彼女が描く絵は、奇跡を越える。

絵を具現化する魔法を使う画導士、ノヴァ。その力を医療に使う心優しい女性。しかし黄金螺旋画法を使える彼女の力を危険視した国の判断で投獄されてしまう。
牢を出るための条件としてまさかの「結婚」を申し出てきたのは、ヴェール公爵家嫡男であり、画導騎士団長でもあるアエルだった。

監視下に置くための契約的な結婚。そう思っていたのに、アエルはなぜか最初から親愛度MAX!「借りがある」と説明し、ノヴァを溺愛するアエルに私の口角は上がりっぱなしでした。それはアエルが超絶美形男子だからというだけではありません。この世界では男尊女卑の思想が色濃く蔓延っています。女性は女性らしく女性の役割をこなしていればそれでいい。だからノヴァのように優れた画法を扱えたり、それで功を成そうとしたり、国家画導士の名誉に付こうとするとやっかみが生まれます。「女のくせに」と言われて続けるノヴァを、アエルは全力で支えてくれるのです。彼は女性を尊重するのと同時に、ノヴァ自身を肯定してくれます。彼女の生き方、やりたいことを夫としてバックアップしてくれる姿に、「地球上の男性の全てがアエルだったらいいのに」と身も蓋もないことを思ってしまいました。
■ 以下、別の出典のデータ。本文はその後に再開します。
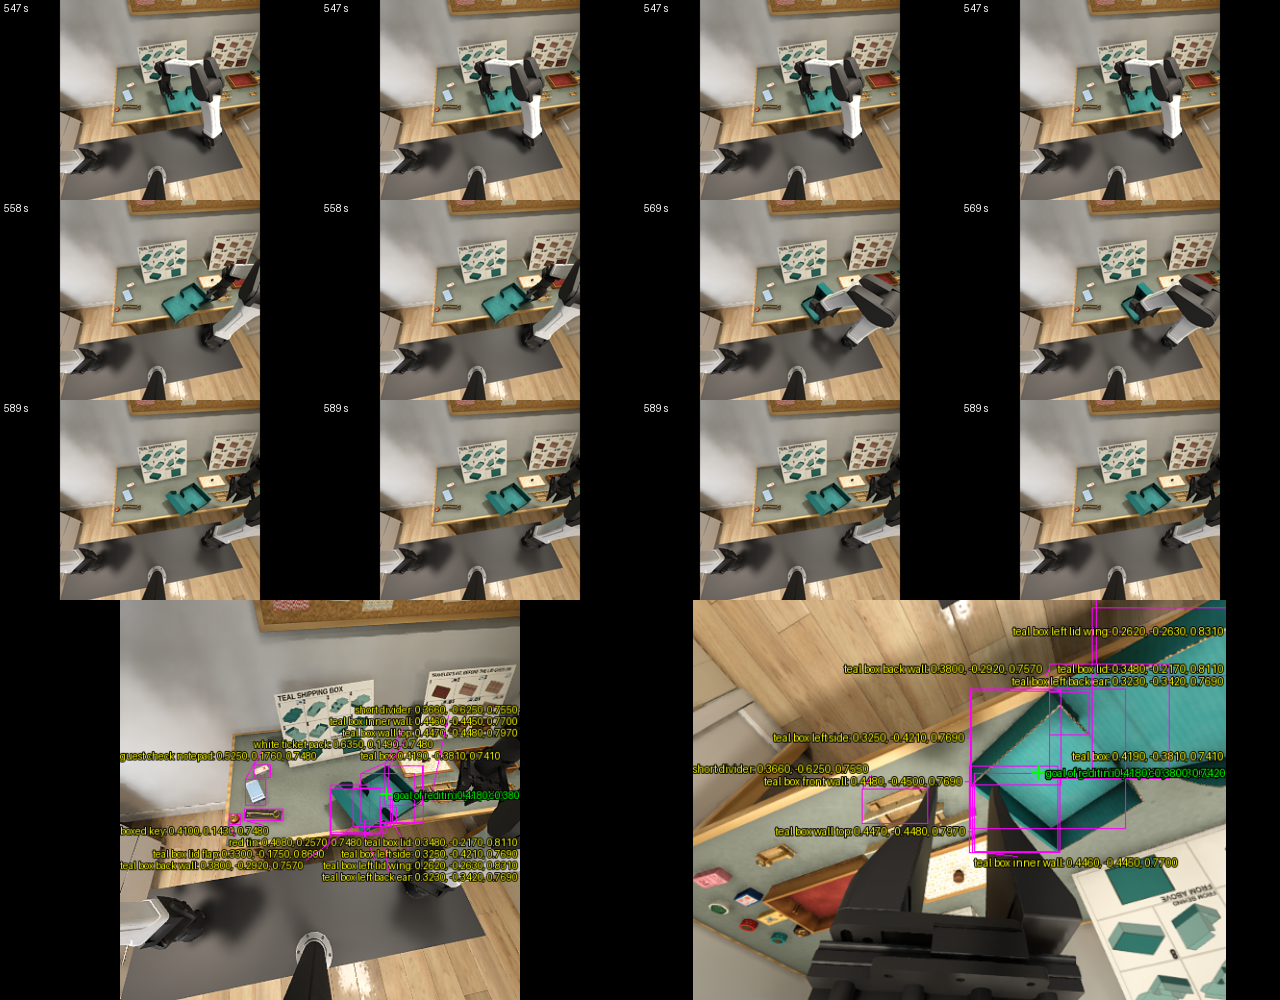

何より、困難だらけな茨道を傷だらけになっても進もうとするノヴァがかっこいい。信念のある女性は強く美しいのです。命の灯火が風前に晒される医療の現場で彼女が絵を描く姿は凛々しくて、女性として憧れます。そりゃあアエルも惚れるよ、と。

描いた絵が具現化すると言う設定は、メディアミックス化したらとっても映えそうな要素でいいなぁと思いました。強く逞しい女性の代表格である副団長テッサ、掴みどころがないけど「この人すごそう!」と思わせてくれるイケオジニャーさん、王様大好きラブラブ王妃シュリーナなど、脇を固めるキャラクターたちも精鋭揃いです。アエルさんがノヴァさんに過保護になるのもわかります(笑)

文字で彩る絵画ファンタジーと言うのでしょうか。新しい世界を見せてもらえたような気がします。
信念を貫く女性の生き様を追いたい人におすすめの一作です!ぜひご一読あれ!